There is general agreement among genalogists and among the descendents of William and Dorthy Jarman that they were the common ancestors of the Worshester County family. Although a number have attempted to do so, to my knowledge no one has succeded in authenicating each and every step back to them. The progeny of seven sons were numerous, and the same Christan names ere used over and over again until about 1790, then some different ones came into usage. The early records are incomplete. Land descriptions are by landmarks such as marked trees, branches of streams, the corner of a neighbors land, and tract names, most of which long ago lost their identy. Jesse Jarman is not found in the Worcester County land records prior to 1808 nor on Maryland census record as head of a family. He was born about 1773-4, and married in 1805. The evidence points to William, George, and jesse being brothers. Assuming that George Jarman was the oldest of the three who migrated to Ohio in 1808 and that he was born ca. 1760, as census and other records indicate, and allowing 30 years for a generation, then his father William, was born sometime about 1730. He would have been either a grandson or a great grandson of William 1709 and Dorthy.

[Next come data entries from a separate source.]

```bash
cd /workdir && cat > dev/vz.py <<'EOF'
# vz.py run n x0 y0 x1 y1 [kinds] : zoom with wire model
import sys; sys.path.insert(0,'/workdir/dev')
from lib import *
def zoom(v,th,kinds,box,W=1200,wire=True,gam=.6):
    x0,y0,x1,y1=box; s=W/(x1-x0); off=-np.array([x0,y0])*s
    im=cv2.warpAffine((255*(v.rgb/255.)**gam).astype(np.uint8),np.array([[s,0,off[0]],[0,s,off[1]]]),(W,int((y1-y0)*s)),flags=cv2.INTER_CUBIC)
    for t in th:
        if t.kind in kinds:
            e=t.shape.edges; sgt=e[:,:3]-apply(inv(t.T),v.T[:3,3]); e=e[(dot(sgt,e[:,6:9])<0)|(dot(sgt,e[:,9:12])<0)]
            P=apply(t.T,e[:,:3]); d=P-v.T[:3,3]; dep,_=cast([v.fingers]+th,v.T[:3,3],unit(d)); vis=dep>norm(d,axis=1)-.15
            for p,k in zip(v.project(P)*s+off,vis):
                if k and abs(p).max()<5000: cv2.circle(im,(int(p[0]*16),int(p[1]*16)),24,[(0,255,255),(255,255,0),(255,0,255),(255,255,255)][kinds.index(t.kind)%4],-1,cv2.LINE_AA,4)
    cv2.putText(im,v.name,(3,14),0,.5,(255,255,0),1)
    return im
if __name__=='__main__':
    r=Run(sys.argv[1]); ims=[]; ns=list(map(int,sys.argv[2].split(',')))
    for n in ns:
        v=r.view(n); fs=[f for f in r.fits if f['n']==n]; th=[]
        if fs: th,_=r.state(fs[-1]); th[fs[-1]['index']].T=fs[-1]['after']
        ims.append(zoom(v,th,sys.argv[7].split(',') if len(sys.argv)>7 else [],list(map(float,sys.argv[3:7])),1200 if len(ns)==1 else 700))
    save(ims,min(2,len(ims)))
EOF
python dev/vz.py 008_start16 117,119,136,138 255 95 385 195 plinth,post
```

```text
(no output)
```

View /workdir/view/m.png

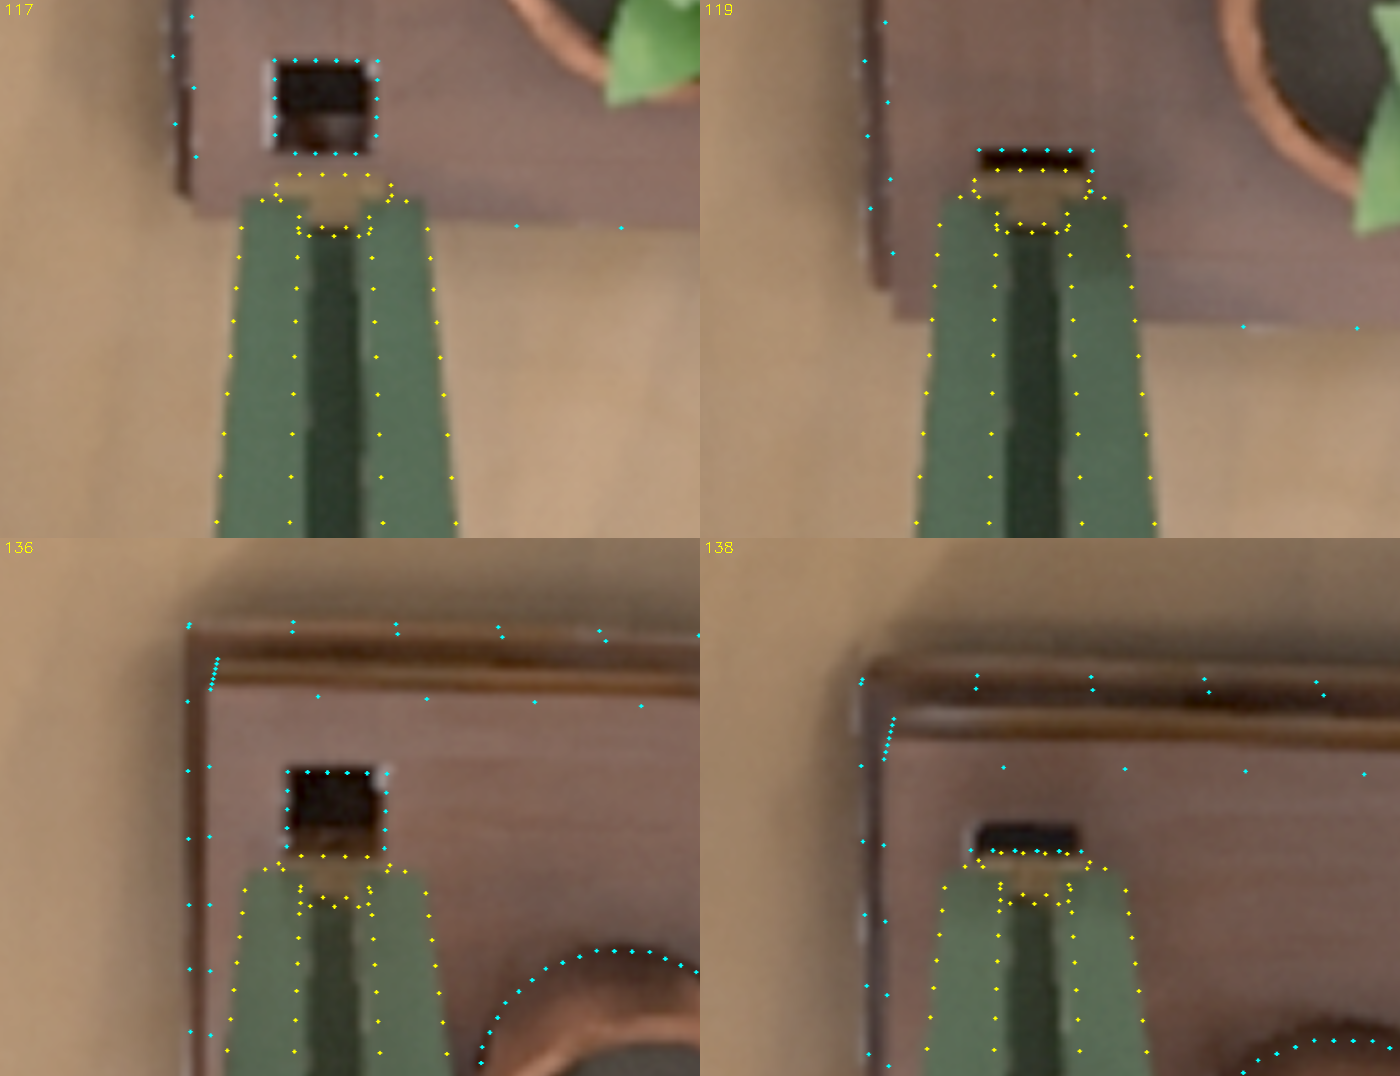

After the Revolution, trade with England had ceased and the land west of the Allegenies was being opened. Many planters went broke in the ten years immediately preceding 1800. Although tobacco was transported by wagon to Wheeling, West Varginia, to Ohio, and to points south, this was not adequate. The soil of Maryland's Eastern Shore was not quite so well suited to tobacco as was the lighter soil of Varginia, and the land was leaching out. Many of the planters turned to truck farming, for which the land in still very productive. As did many others, George, William, Jessie Jarman went west.